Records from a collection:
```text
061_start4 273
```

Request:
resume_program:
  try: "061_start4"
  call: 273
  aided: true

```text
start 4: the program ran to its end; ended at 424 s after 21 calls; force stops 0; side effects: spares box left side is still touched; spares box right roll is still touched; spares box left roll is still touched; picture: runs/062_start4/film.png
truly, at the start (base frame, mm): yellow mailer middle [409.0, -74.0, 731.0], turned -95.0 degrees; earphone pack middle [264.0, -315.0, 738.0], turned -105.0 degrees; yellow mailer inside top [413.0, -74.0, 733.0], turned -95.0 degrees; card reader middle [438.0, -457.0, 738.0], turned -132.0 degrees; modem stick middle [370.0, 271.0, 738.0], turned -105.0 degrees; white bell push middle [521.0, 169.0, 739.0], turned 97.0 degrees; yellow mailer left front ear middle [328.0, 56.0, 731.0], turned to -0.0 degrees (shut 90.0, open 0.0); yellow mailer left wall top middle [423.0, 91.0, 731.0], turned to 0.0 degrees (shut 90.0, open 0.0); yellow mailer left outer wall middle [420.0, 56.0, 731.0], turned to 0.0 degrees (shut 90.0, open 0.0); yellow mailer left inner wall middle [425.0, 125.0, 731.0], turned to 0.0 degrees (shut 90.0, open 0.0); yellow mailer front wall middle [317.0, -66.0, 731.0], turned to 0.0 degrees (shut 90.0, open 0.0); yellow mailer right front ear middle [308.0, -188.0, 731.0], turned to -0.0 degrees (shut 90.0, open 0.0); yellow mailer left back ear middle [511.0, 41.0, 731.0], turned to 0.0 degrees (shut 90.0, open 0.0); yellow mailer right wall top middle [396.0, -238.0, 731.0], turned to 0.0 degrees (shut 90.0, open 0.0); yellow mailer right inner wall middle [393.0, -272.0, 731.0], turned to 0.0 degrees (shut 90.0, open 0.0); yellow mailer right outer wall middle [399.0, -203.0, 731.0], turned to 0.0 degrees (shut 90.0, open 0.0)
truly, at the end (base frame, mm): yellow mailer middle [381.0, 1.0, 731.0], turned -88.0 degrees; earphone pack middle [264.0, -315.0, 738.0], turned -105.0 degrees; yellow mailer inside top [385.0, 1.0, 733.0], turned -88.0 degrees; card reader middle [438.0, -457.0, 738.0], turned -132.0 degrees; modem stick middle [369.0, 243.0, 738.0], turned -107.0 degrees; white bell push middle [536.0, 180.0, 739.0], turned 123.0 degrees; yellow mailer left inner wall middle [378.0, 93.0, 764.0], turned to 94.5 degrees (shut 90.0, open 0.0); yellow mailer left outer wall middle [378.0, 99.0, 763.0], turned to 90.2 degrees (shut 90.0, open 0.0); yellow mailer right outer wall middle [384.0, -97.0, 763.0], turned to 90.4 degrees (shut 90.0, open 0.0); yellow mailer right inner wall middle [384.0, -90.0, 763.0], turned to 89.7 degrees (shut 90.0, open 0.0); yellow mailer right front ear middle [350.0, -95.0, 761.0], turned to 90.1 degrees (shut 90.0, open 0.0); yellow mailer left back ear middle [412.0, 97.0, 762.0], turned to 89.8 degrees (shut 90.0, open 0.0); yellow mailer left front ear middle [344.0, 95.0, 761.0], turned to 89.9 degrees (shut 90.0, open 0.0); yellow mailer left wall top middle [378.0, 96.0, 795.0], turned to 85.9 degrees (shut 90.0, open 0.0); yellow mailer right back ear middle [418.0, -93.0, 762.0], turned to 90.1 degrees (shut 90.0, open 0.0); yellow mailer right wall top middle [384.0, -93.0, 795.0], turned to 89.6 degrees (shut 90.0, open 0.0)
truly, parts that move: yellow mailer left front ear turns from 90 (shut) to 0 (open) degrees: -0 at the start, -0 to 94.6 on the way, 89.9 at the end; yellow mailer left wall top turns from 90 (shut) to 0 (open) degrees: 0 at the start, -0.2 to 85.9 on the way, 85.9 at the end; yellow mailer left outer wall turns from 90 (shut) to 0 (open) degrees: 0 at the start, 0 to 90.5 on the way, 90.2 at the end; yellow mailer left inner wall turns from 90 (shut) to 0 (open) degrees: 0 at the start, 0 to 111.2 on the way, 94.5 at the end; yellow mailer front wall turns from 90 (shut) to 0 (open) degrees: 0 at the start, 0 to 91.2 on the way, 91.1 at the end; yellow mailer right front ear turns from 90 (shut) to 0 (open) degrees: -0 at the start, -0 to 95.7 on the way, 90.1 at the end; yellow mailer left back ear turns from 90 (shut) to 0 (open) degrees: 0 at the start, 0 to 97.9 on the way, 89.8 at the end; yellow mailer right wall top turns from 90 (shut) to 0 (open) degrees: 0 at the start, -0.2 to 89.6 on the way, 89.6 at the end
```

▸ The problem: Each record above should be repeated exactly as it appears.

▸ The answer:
```text
061_start4 273
```

Request:
resume_program:
  try: "061_start4"
  call: 273
  aided: true

```text
start 4: the program ran to its end; ended at 424 s after 21 calls; force stops 0; side effects: spares box left side is still touched; spares box right roll is still touched; spares box left roll is still touched; picture: runs/062_start4/film.png
truly, at the start (base frame, mm): yellow mailer middle [409.0, -74.0, 731.0], turned -95.0 degrees; earphone pack middle [264.0, -315.0, 738.0], turned -105.0 degrees; yellow mailer inside top [413.0, -74.0, 733.0], turned -95.0 degrees; card reader middle [438.0, -457.0, 738.0], turned -132.0 degrees; modem stick middle [370.0, 271.0, 738.0], turned -105.0 degrees; white bell push middle [521.0, 169.0, 739.0], turned 97.0 degrees; yellow mailer left front ear middle [328.0, 56.0, 731.0], turned to -0.0 degrees (shut 90.0, open 0.0); yellow mailer left wall top middle [423.0, 91.0, 731.0], turned to 0.0 degrees (shut 90.0, open 0.0); yellow mailer left outer wall middle [420.0, 56.0, 731.0], turned to 0.0 degrees (shut 90.0, open 0.0); yellow mailer left inner wall middle [425.0, 125.0, 731.0], turned to 0.0 degrees (shut 90.0, open 0.0); yellow mailer front wall middle [317.0, -66.0, 731.0], turned to 0.0 degrees (shut 90.0, open 0.0); yellow mailer right front ear middle [308.0, -188.0, 731.0], turned to -0.0 degrees (shut 90.0, open 0.0); yellow mailer left back ear middle [511.0, 41.0, 731.0], turned to 0.0 degrees (shut 90.0, open 0.0); yellow mailer right wall top middle [396.0, -238.0, 731.0], turned to 0.0 degrees (shut 90.0, open 0.0); yellow mailer right inner wall middle [393.0, -272.0, 731.0], turned to 0.0 degrees (shut 90.0, open 0.0); yellow mailer right outer wall middle [399.0, -203.0, 731.0], turned to 0.0 degrees (shut 90.0, open 0.0)
truly, at the end (base frame, mm): yellow mailer middle [381.0, 1.0, 731.0], turned -88.0 degrees; earphone pack middle [264.0, -315.0, 738.0], turned -105.0 degrees; yellow mailer inside top [385.0, 1.0, 733.0], turned -88.0 degrees; card reader middle [438.0, -457.0, 738.0], turned -132.0 degrees; modem stick middle [369.0, 243.0, 738.0], turned -107.0 degrees; white bell push middle [536.0, 180.0, 739.0], turned 123.0 degrees; yellow mailer left inner wall middle [378.0, 93.0, 764.0], turned to 94.5 degrees (shut 90.0, open 0.0); yellow mailer left outer wall middle [378.0, 99.0, 763.0], turned to 90.2 degrees (shut 90.0, open 0.0); yellow mailer right outer wall middle [384.0, -97.0, 763.0], turned to 90.4 degrees (shut 90.0, open 0.0); yellow mailer right inner wall middle [384.0, -90.0, 763.0], turned to 89.7 degrees (shut 90.0, open 0.0); yellow mailer right front ear middle [350.0, -95.0, 761.0], turned to 90.1 degrees (shut 90.0, open 0.0); yellow mailer left back ear middle [412.0, 97.0, 762.0], turned to 89.8 degrees (shut 90.0, open 0.0); yellow mailer left front ear middle [344.0, 95.0, 761.0], turned to 89.9 degrees (shut 90.0, open 0.0); yellow mailer left wall top middle [378.0, 96.0, 795.0], turned to 85.9 degrees (shut 90.0, open 0.0); yellow mailer right back ear middle [418.0, -93.0, 762.0], turned to 90.1 degrees (shut 90.0, open 0.0); yellow mailer right wall top middle [384.0, -93.0, 795.0], turned to 89.6 degrees (shut 90.0, open 0.0)
truly, parts that move: yellow mailer left front ear turns from 90 (shut) to 0 (open) degrees: -0 at the start, -0 to 94.6 on the way, 89.9 at the end; yellow mailer left wall top turns from 90 (shut) to 0 (open) degrees: 0 at the start, -0.2 to 85.9 on the way, 85.9 at the end; yellow mailer left outer wall turns from 90 (shut) to 0 (open) degrees: 0 at the start, 0 to 90.5 on the way, 90.2 at the end; yellow mailer left inner wall turns from 90 (shut) to 0 (open) degrees: 0 at the start, 0 to 111.2 on the way, 94.5 at the end; yellow mailer front wall turns from 90 (shut) to 0 (open) degrees: 0 at the start, 0 to 91.2 on the way, 91.1 at the end; yellow mailer right front ear turns from 90 (shut) to 0 (open) degrees: -0 at the start, -0 to 95.7 on the way, 90.1 at the end; yellow mailer left back ear turns from 90 (shut) to 0 (open) degrees: 0 at the start, 0 to 97.9 on the way, 89.8 at the end; yellow mailer right wall top turns from 90 (shut) to 0 (open) degrees: 0 at the start, -0.2 to 89.6 on the way, 89.6 at the end
```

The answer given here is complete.